Di kalangan Protestan ada semacam tradisi yang entah dibakukan atau hanya dijalani sebagai peraturan tidak tertulis, yaitu bahwa hamba Tuhan yang bekerja di ladang Tuhan tidak boleh memiliki sumber lain untuk hidup, seperti bekerja sambilan, berdagang, mengelola bisnis dll. Pelayan ybs. harus sepenuhnya hidup dari dukungan yang diterima - entah berbentuk gaji atau pemberian sukarela - dari konteks pelayanannya.
Sebaliknya di kalangan Pentakosta / karismatik dipraktikkan hal lain.

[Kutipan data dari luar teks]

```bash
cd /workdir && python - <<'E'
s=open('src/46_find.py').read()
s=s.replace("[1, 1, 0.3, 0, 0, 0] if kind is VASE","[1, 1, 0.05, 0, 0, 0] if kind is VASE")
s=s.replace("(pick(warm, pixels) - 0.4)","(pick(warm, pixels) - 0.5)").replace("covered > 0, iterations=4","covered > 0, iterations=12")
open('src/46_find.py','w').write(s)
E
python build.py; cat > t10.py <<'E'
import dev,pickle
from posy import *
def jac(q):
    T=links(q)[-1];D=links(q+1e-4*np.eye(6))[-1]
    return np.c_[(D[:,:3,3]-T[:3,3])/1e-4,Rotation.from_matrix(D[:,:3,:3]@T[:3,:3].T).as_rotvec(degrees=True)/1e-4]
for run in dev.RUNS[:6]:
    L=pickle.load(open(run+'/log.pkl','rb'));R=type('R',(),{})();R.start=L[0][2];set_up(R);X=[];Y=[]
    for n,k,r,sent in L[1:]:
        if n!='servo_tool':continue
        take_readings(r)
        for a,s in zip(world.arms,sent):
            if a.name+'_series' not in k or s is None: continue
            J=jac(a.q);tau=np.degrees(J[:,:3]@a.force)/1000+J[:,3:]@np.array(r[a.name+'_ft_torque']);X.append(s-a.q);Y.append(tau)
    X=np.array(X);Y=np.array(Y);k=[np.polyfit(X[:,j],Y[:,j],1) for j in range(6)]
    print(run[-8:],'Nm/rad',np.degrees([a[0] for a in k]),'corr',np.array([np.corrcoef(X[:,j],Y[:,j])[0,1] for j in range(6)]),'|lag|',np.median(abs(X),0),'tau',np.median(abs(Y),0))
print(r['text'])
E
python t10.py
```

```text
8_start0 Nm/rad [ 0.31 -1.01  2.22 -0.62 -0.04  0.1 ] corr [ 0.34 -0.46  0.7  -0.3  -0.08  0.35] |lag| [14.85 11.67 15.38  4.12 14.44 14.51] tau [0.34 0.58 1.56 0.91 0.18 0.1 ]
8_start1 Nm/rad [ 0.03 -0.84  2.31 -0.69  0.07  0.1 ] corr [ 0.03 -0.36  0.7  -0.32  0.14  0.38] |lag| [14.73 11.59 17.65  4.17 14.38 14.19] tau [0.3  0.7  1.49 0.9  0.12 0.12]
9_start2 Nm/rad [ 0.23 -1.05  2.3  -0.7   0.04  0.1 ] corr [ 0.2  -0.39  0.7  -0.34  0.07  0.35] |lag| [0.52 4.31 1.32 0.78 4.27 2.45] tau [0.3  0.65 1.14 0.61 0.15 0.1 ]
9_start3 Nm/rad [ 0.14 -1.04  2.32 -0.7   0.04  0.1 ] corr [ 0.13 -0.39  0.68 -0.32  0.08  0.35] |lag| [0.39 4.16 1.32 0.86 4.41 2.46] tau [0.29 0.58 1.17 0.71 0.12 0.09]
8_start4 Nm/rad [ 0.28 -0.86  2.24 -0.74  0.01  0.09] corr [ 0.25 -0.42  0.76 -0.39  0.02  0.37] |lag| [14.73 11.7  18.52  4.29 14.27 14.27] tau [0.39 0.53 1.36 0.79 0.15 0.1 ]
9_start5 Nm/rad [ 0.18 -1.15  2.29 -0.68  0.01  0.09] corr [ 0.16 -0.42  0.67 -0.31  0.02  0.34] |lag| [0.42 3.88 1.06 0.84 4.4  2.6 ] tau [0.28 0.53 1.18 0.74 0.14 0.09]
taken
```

Baik yang asalnya dari pelayanan penuh waktu maupun yang dari sekuler terlibat dalam pelayanan, tidak menabukan mengusahakan upaya tertentu seperti berdagang, bertani, beternak, punya bisnis, dll. untuk memungkinkannya melayani tanpa harus bergantung pada dukungan dari gaji yang diberikan gereja atau dukungan bukan gaji dari pihak yang dilayani.
Bagaimana sebaiknya kita melihat isu ini?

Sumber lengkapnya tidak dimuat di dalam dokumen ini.